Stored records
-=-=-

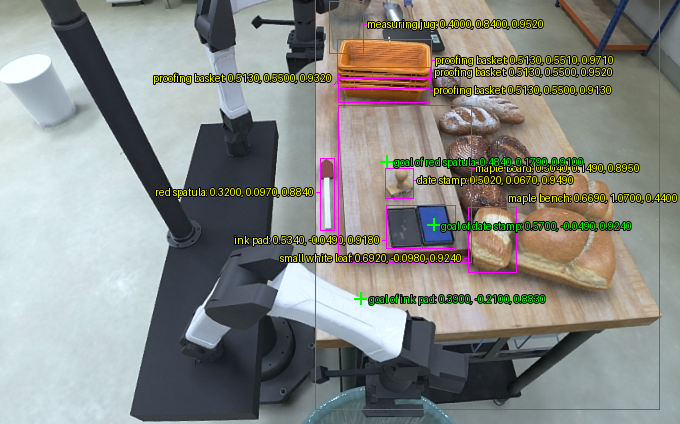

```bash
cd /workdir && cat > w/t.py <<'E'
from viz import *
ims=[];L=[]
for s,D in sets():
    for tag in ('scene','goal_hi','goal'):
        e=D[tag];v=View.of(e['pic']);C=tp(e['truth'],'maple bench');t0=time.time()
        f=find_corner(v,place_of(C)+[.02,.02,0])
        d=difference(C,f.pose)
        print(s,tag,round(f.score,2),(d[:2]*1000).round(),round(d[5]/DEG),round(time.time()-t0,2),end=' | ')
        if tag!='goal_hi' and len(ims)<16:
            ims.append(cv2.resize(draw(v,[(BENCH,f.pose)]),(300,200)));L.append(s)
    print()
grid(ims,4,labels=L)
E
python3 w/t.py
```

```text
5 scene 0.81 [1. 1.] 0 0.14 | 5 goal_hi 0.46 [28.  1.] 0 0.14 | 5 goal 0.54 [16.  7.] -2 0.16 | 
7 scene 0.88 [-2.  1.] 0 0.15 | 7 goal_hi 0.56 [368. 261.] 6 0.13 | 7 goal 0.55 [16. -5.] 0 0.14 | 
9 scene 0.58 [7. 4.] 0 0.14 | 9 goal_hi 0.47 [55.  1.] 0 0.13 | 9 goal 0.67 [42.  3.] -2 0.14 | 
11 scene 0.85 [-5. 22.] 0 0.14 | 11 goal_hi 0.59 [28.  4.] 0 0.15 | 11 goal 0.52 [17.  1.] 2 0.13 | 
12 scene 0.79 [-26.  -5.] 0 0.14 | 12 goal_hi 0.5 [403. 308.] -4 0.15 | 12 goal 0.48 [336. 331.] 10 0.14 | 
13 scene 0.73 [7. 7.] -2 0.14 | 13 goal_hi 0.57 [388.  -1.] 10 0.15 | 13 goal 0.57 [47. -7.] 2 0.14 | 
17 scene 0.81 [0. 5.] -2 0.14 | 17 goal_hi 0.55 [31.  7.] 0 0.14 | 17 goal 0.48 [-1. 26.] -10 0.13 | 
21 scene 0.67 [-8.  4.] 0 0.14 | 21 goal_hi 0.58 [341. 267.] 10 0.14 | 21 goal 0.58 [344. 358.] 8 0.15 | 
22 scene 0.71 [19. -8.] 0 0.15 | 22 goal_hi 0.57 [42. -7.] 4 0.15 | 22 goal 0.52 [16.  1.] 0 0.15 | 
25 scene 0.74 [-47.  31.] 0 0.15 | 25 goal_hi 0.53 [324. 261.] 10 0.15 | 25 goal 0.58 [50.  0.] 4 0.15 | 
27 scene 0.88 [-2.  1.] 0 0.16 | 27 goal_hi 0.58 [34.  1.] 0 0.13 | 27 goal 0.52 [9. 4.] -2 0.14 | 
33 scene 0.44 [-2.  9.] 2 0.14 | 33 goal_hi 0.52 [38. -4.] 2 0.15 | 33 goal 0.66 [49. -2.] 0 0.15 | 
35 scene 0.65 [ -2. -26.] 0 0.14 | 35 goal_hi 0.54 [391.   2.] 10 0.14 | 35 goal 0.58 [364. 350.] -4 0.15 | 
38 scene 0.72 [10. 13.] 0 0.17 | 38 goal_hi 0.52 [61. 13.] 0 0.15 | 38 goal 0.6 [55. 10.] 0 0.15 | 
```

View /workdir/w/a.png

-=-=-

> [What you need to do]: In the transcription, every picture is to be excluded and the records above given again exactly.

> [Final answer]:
```bash
cd /workdir && cat > w/t.py <<'E'
from viz import *
ims=[];L=[]
for s,D in sets():
    for tag in ('scene','goal_hi','goal'):
        e=D[tag];v=View.of(e['pic']);C=tp(e['truth'],'maple bench');t0=time.time()
        f=find_corner(v,place_of(C)+[.02,.02,0])
        d=difference(C,f.pose)
        print(s,tag,round(f.score,2),(d[:2]*1000).round(),round(d[5]/DEG),round(time.time()-t0,2),end=' | ')
        if tag!='goal_hi' and len(ims)<16:
            ims.append(cv2.resize(draw(v,[(BENCH,f.pose)]),(300,200)));L.append(s)
    print()
grid(ims,4,labels=L)
E
python3 w/t.py
```

```text
5 scene 0.81 [1. 1.] 0 0.14 | 5 goal_hi 0.46 [28.  1.] 0 0.14 | 5 goal 0.54 [16.  7.] -2 0.16 | 
7 scene 0.88 [-2.  1.] 0 0.15 | 7 goal_hi 0.56 [368. 261.] 6 0.13 | 7 goal 0.55 [16. -5.] 0 0.14 | 
9 scene 0.58 [7. 4.] 0 0.14 | 9 goal_hi 0.47 [55.  1.] 0 0.13 | 9 goal 0.67 [42.  3.] -2 0.14 | 
11 scene 0.85 [-5. 22.] 0 0.14 | 11 goal_hi 0.59 [28.  4.] 0 0.15 | 11 goal 0.52 [17.  1.] 2 0.13 | 
12 scene 0.79 [-26.  -5.] 0 0.14 | 12 goal_hi 0.5 [403. 308.] -4 0.15 | 12 goal 0.48 [336. 331.] 10 0.14 | 
13 scene 0.73 [7. 7.] -2 0.14 | 13 goal_hi 0.57 [388.  -1.] 10 0.15 | 13 goal 0.57 [47. -7.] 2 0.14 | 
17 scene 0.81 [0. 5.] -2 0.14 | 17 goal_hi 0.55 [31.  7.] 0 0.14 | 17 goal 0.48 [-1. 26.] -10 0.13 | 
21 scene 0.67 [-8.  4.] 0 0.14 | 21 goal_hi 0.58 [341. 267.] 10 0.14 | 21 goal 0.58 [344. 358.] 8 0.15 | 
22 scene 0.71 [19. -8.] 0 0.15 | 22 goal_hi 0.57 [42. -7.] 4 0.15 | 22 goal 0.52 [16.  1.] 0 0.15 | 
25 scene 0.74 [-47.  31.] 0 0.15 | 25 goal_hi 0.53 [324. 261.] 10 0.15 | 25 goal 0.58 [50.  0.] 4 0.15 | 
27 scene 0.88 [-2.  1.] 0 0.16 | 27 goal_hi 0.58 [34.  1.] 0 0.13 | 27 goal 0.52 [9. 4.] -2 0.14 | 
33 scene 0.44 [-2.  9.] 2 0.14 | 33 goal_hi 0.52 [38. -4.] 2 0.15 | 33 goal 0.66 [49. -2.] 0 0.15 | 
35 scene 0.65 [ -2. -26.] 0 0.14 | 35 goal_hi 0.54 [391.   2.] 10 0.14 | 35 goal 0.58 [364. 350.] -4 0.15 | 
38 scene 0.72 [10. 13.] 0 0.17 | 38 goal_hi 0.52 [61. 13.] 0 0.15 | 38 goal 0.6 [55. 10.] 0 0.15 | 
```

View /workdir/w/a.png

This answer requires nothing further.